An Idea Called ideaken
Jayesh Badani and Madhu Mani both spent over a decade in the IT sector and met each other at Wipro where they spent about four years together. Badani was part of the IT firm’s innovation process and it was during this phase that the idea to make innovation for collaboration germinated. In November 2009, along with Mani who was ready to take the entrepreneurial leap of faith, Badani launched ideaken, a platform to connect innovation seekers with solvers. “Projects can be across any domain, innovation as we define it is something novel that does not exist in public or with any company,” says Badani, Founder and CEO, ideaken. As a platform, ideaken enables enterprise innovation seekers to collaborate with innovation solvers, who could be customers, global pool of talent, research vendors or academia, and find solutions to their challenges, powered by technology. In two years, it has proved the viability of its concept, and found feasible solutions for 40 percent of the total 40-45 complex innovation needs it has received so far.
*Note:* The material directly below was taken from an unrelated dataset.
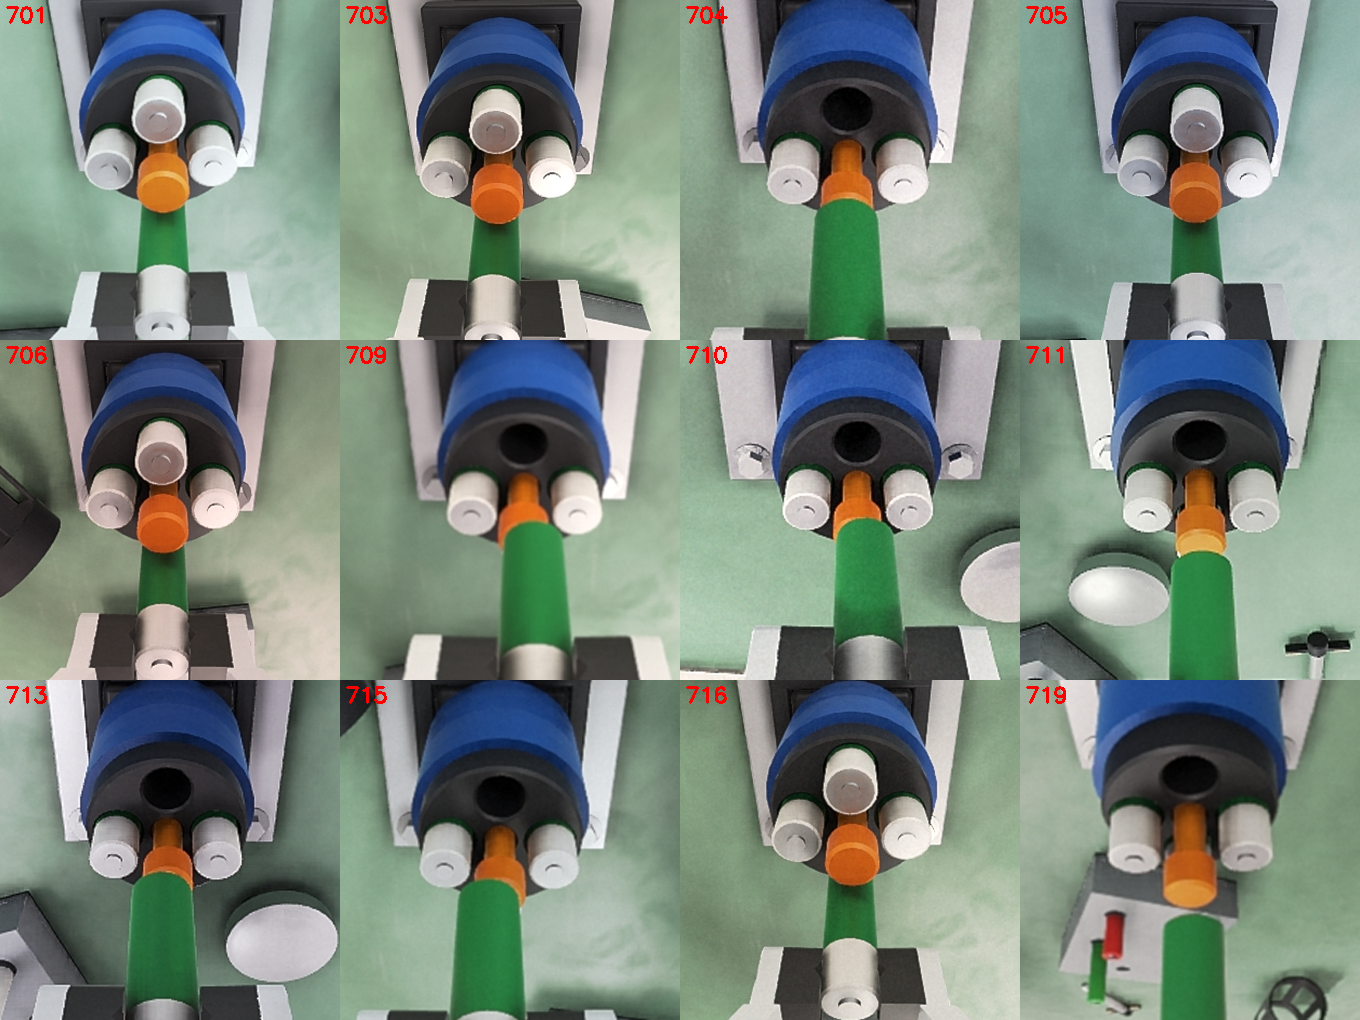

Getting the whole system up and running took a few months and dedicated efforts at spreading the word. Badani, for one, had his blog on innovation which he used to its fullest potential and managed to generate some traction by way of interested parties. As a stepping stone, the founders put three projects, and reward money from their side, Rs.45,000 per project. Since then the startup has consciously decided to take on challenges that are highly technical in nature.
Its business model requires enterprises to register themselves for a fee, which allows them to publish challenges as subscribers. “Sometimes challenges just stay there and requires extra effort on our side to find solvers with specific skills in a domain, in such cases we charge extra up to Rs.45,000 per month,” he says.
Once a seeker finds a solution, ideaken takes a percentage of reward as commission ranging from seven-10 percent of the reward amount. Currently, ideaken has served nine MNCs with registered innovators across 170 countries and attracts approximately 100 new registered innovators per week on its platform.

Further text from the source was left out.